2. don't rush things. with such limited time, don't do stuff as fast as you can. it burns time, hence giving you less time to spend with each other.
3. drag date to do work errands. this way, no quality time may be spent together, hence no mushy stuff and all that seriousness.
4. give false hopes. this makes date think that you have everything figured out, and that at the end of these errands, there's a good thing that's gonna happen.
5. drag date to assist in vague work requests. this way, you make date think that date is doing something useful when actually, you're doing something pointless in the first place
6. blame everything on work, and take date home. this is just icing on the cake.

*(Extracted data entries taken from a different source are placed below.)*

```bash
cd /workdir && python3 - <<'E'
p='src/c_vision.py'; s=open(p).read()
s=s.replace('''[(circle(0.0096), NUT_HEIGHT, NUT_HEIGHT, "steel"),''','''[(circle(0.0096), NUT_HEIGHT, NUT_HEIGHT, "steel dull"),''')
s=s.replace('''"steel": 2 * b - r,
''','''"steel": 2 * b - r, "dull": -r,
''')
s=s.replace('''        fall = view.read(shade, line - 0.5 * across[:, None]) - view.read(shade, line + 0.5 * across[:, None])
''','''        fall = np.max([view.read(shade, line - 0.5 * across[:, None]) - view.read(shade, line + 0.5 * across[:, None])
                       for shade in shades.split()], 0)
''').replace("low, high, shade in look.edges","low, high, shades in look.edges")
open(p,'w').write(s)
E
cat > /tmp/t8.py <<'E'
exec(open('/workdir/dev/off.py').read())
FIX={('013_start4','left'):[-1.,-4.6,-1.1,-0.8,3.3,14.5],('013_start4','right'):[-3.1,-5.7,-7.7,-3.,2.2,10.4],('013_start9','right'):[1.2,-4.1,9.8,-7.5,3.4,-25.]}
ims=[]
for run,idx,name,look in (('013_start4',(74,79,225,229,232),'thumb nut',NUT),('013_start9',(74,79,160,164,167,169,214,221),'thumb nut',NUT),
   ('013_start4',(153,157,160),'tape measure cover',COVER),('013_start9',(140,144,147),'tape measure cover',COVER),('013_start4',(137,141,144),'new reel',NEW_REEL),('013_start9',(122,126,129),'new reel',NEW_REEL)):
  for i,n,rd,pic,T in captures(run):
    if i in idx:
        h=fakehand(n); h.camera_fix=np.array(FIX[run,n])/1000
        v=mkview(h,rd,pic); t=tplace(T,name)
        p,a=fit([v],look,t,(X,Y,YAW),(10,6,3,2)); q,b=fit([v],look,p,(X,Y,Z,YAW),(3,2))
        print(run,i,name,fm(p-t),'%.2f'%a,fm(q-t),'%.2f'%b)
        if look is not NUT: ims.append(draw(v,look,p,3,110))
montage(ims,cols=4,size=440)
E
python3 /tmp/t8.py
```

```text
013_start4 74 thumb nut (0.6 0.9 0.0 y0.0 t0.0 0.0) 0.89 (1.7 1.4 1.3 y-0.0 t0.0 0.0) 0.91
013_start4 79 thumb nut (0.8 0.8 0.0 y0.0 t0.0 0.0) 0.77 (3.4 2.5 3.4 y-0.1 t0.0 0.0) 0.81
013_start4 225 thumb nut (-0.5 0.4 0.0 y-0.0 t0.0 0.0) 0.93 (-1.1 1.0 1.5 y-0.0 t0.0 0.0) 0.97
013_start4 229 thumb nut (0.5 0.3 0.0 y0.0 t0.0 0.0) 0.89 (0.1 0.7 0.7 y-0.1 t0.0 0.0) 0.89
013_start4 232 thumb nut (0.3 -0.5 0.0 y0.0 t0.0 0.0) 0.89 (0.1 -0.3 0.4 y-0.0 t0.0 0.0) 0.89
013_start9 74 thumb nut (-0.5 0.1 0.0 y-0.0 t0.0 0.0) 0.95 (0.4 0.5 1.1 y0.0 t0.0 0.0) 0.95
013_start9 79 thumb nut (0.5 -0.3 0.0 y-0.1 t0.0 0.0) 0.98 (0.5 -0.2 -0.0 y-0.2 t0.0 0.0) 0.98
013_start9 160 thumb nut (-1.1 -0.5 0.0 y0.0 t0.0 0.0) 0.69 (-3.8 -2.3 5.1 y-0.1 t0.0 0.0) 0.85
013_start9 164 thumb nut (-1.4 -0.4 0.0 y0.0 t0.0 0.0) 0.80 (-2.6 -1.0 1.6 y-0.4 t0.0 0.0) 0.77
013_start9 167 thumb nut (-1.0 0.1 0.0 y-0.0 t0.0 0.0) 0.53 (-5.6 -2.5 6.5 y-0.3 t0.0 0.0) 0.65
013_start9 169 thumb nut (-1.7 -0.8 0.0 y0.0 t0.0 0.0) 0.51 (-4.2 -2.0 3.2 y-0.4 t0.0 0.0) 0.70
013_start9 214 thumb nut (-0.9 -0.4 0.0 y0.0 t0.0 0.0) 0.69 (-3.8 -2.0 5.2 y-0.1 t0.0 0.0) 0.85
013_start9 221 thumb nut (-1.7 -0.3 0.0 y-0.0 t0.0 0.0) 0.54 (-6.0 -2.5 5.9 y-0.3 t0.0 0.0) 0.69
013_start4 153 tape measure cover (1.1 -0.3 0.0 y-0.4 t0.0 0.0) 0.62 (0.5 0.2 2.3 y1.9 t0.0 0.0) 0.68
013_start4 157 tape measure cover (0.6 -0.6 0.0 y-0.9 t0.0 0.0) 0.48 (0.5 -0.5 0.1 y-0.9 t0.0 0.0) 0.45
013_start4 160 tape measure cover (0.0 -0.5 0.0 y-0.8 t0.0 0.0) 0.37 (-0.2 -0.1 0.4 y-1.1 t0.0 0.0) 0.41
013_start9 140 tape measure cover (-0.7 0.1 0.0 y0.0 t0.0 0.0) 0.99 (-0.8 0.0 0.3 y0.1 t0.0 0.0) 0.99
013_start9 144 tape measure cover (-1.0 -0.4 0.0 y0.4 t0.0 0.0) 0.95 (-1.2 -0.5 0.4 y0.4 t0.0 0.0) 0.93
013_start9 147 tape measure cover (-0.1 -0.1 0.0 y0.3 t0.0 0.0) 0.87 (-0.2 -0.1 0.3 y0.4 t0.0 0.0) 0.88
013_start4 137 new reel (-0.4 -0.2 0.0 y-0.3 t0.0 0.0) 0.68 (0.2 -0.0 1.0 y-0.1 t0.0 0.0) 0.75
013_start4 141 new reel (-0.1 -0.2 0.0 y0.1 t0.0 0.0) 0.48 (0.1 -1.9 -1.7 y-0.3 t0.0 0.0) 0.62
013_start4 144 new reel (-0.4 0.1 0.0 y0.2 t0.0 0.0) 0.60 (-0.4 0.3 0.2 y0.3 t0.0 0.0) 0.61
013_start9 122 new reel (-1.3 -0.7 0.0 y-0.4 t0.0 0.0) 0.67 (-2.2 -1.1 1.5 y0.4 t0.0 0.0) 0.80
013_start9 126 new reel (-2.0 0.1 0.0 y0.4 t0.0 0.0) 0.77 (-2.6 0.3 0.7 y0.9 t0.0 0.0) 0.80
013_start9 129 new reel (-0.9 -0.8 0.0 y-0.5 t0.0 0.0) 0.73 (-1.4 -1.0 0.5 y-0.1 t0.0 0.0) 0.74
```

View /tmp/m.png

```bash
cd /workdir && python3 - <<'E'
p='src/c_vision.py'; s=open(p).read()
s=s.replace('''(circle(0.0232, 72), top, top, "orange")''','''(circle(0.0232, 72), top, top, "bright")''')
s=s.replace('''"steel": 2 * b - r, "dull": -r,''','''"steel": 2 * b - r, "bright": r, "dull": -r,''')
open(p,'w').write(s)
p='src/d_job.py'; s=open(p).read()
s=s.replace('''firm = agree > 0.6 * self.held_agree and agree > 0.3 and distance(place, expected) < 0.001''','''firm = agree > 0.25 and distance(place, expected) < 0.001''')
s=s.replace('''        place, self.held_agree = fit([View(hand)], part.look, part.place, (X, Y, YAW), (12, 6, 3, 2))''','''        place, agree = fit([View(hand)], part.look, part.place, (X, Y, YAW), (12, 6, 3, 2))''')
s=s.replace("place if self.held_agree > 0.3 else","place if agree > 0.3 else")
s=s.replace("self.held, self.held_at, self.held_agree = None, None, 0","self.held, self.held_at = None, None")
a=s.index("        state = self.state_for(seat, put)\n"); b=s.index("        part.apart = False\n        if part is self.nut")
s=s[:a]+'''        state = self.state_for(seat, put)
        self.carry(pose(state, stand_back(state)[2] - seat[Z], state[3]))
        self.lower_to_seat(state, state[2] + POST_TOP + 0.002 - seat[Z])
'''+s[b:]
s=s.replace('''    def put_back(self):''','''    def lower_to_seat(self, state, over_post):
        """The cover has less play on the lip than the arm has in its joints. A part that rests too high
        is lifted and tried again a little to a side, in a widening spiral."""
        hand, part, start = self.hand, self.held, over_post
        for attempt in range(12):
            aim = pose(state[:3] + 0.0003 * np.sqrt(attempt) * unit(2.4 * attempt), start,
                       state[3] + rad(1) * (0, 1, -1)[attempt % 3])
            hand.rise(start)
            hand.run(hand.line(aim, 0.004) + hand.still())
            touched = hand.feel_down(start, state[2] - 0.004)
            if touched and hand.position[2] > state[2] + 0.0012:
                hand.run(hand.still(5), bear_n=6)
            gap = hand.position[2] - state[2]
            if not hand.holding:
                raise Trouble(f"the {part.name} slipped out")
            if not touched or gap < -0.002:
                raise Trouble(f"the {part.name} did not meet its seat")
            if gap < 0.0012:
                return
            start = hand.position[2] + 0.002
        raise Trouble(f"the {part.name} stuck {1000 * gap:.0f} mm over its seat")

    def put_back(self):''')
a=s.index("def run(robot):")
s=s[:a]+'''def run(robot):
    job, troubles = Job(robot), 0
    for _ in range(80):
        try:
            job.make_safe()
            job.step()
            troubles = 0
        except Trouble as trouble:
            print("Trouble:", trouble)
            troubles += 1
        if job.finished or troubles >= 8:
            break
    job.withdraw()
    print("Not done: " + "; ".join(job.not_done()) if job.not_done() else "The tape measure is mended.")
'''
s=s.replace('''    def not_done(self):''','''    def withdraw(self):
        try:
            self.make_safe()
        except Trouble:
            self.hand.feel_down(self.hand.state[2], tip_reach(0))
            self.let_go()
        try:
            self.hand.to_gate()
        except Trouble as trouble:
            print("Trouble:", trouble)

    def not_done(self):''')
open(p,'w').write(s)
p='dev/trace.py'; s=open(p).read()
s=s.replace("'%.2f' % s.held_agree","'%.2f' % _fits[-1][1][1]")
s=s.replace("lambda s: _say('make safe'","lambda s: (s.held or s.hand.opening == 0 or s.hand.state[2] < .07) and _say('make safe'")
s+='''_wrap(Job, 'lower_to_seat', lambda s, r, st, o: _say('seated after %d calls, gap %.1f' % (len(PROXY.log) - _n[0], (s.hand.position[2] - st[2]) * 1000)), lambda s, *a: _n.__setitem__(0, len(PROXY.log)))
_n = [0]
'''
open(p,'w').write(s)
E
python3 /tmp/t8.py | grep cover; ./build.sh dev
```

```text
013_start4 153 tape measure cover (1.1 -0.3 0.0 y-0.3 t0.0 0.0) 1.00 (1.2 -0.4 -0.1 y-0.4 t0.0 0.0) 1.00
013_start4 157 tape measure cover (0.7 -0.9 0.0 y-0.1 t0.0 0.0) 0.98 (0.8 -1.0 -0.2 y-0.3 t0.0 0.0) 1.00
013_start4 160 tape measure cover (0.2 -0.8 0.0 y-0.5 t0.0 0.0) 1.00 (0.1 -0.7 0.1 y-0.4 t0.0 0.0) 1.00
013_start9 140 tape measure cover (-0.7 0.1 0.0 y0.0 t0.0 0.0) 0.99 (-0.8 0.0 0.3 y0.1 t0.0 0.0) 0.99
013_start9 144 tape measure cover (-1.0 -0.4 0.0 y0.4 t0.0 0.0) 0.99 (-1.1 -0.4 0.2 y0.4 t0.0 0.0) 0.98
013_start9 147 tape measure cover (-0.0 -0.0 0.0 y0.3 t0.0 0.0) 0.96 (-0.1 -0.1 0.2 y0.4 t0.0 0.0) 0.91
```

*best done on a weekend. when there isn't supposed to be work.


it's crap i tell you. that is how our valentine worked out. i wanted to have a quiet outdoor walk, probably go to UP to have isaw while doing that walk, then just talk and talk. but nooooo... i had to be "boy diligent" and had to come to work to finish whatever it was still needed to be done. but as it turns out, whatever we did that saturday, i could have done on monday, and it wouldn't make any difference.

nakakainis kasi sana mas maganda pagsasama namin nun araw na un. kung alam ko lang na halos wala rin pala silbi ginawa/gagawin namin nun, sana ndi na lang ako pumasok.

400g Steak = Not Good for Health

i had limited time for a date last saturday because my cousin was celebrating her debut that night in Discovery Suites. my aunt had a headcount of us, and me and job got the biggest meal in the whole room: a 400g ribeye steak. others either had 200g of the same steak, while others had salmon. but me and my bro, we had 400g of it. almost half a kilo. a kilo that could feed a family.

we were seriously doubting our eating capacity about 1/3 of the steak. at about 85% done, i said i couldn't finish it anymore.  that was after 1.5 hours.

i am a huge eater. and me giving up on a perfectly good steak says a lot.

i felt i lost a lot of air in my head at that time. i think all proteins and no carbs isn't really good for you.


Kissing Ass

big global boss in the office arrived today. i had to clean up my workplace because it was in full view of anyone who passes by the workplaces. and it was no easy task. demmit.

there was even a conversation i had with my boss that appeared to me as if she wanted me to transfer to a hidden workplace or something. man.

these suits. you respect them because they're you're bosses, but man, what they do to kiss ass of those higher than them.


Ripping Pants

yes. i ripped my pants. i refuse to believe it is because i am getting fat, but man, it might be a culprit.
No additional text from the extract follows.